米+名刺=おこめいし 26歳農家の挑戦「農業成り立たせる」 企業イメージの向上にも

2024.05.20
地域注目自然

お米入り名刺の「おこめいし」。商標も登録済み

「名刺」と言えば、ビジネスマンに欠かせない自己紹介ツールで、趣向を凝らしたデザインも増えている。「難波と申します」―。兵庫県丹波篠山市岡野地区を拠点に農業を営む難波聖良さん(26)が差し出した、社名や名前、連絡先などが印刷された袋状の〝名刺〟の中に透けて見えるのは米。「はい、これが『おこめいし』です」

名の通り、米と名刺を組み合わせた商品で、「おこめいし」で商標も登録。一般的な名刺のほか、熨斗タイプやあいさつ、お礼などさまざまなシーンに合わせて制作でき、デザインは顧客持ち込みのほか、難波さん自身もこなす。

入っている米は難波さんらが同市有居や西岡屋地区で生産し、6年連続で最高の「特A」評価を得ているコシヒカリで、祖父の名を冠した「純一米」。日本の家庭で最も消費されるという2合分が入っており、計量いらずの配慮も光る。

主に企業との取引に主眼を置いており、企業側はそのインパクトに加えて、1次産業への貢献や、持続可能な開発目標(SDGs)に取り組んでいることをPRし、企業イメージの向上にもつながる。

元営業マンの難波さん。大阪の住宅関連用品などを扱う会社で営業に励み、いかに顔と名前を覚えてもらうかに注力した経験から、農業と組み合わせて、よりインパクトのある名刺を考えた。「例えば社長におこめいしを渡してファーストインパクトを与え、さらにご家族にもおいしいお米を食べてもらうことでより好感を持ってもらえるのでは」

すでに複数の企業がおこめいしを導入している。大阪市の「KTI建設工業」は、記念品として活用。さらにこのほど、同社の玉山勲社長(68)をはじめ、社員らが丹波篠山を訪れ、難波さんの指導で田植えにも挑戦した。社員らは慣れない手植えに奮闘しつつ、「これは大変」「お米の大切さが身に染みた」と口にしながら作業に汗を流した。

現状、同社のおこめいしは難波さんらが手がけた2023年産米だが、今後は社員らが植え、刈り取った米が入る。
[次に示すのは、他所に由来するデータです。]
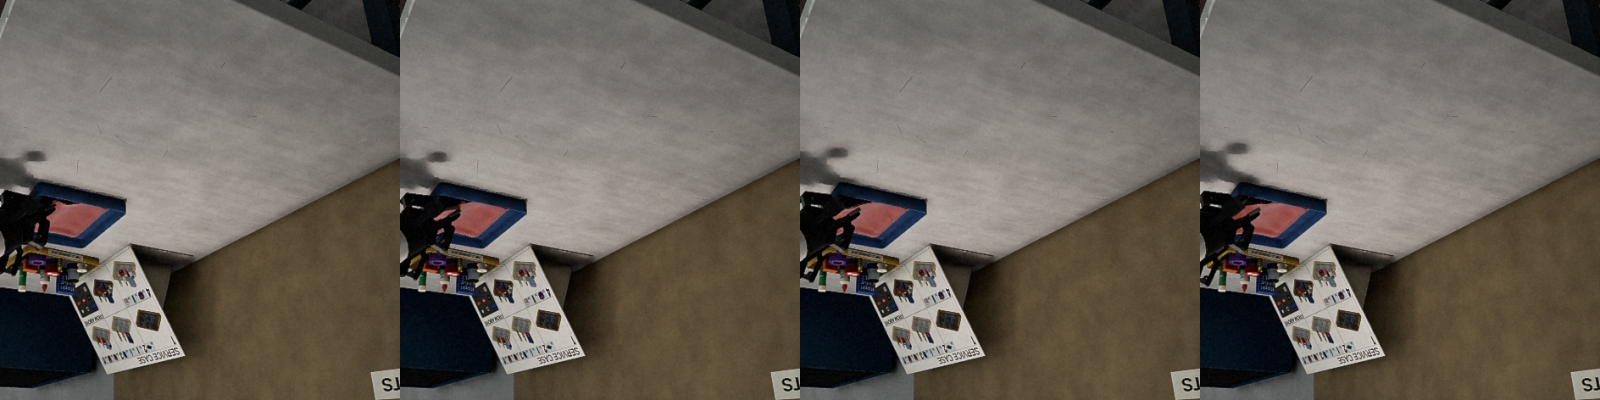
田植え作業などの写真も掲載し、単なる「お米入りの名刺」を超え、企業の農業に対する思いや取り組みなども込めた「物語」に発展させる。

おこめいしを考案した難波さん(右)と導入している玉山社長=兵庫県丹波篠山市西岡屋で

玉山社長は、「人口減少の時代や環境、SDGsが叫ばれる昨今、1次産業にはとても可能性を感じている」と言い、「若い人が、それも地元で経済活動を起こそうとされている。応援していきたい」とエールを送る。

難波さんは幼い頃、学校が終わるとそのまま農家だった祖父の純一さんがいる田んぼに走って遊ぶ日々を過ごした。その純一さんが他界。農業に情熱を傾けた祖父が残した農地を守るために後を継ぎ、大阪で働きながら週末に農業をするようになった。昨年には脱サラし、株式会社「SOLARC(ソルアーク)」を立ち上げ、本格的に農家の道に入った。

「専業は生計が立てられないというイメージがあり、農業一本で行くことには周囲から『やめとき』と反対もあった」。それでも情熱と「勢い」で農作業に加えて販路構築にも注力。今では大阪など約30店の飲食店に米を卸しているほか、おこめいしの開発、農業体験のワークショップ開催など、その勢いは止まらない。

手植えに挑戦する社員ら。秋に収穫する米が名刺に入る

また、自家生産だけでなく、地域の米も買い取って事業を展開。「農家はみんなプロ意識を持っているけれど、流通や営業は苦手分野。自分だけでなく、地域全体の農業を守り、生産意欲を向上するためにも稼げるようにしていきたい」と語る。

〝面白く、楽しく仕事を〟がモットー。「根本にはじいちゃんの農地を守り、じいちゃんの米の味を一人でも多くの人に知ってもらいたいという思いがある。そして、農業を仕事として成り立たせていきたい。おこめいしはあくまでそのための手段。さらに広げていきたい」。元営業マン、そして、若者の発想を武器に挑戦を続ける。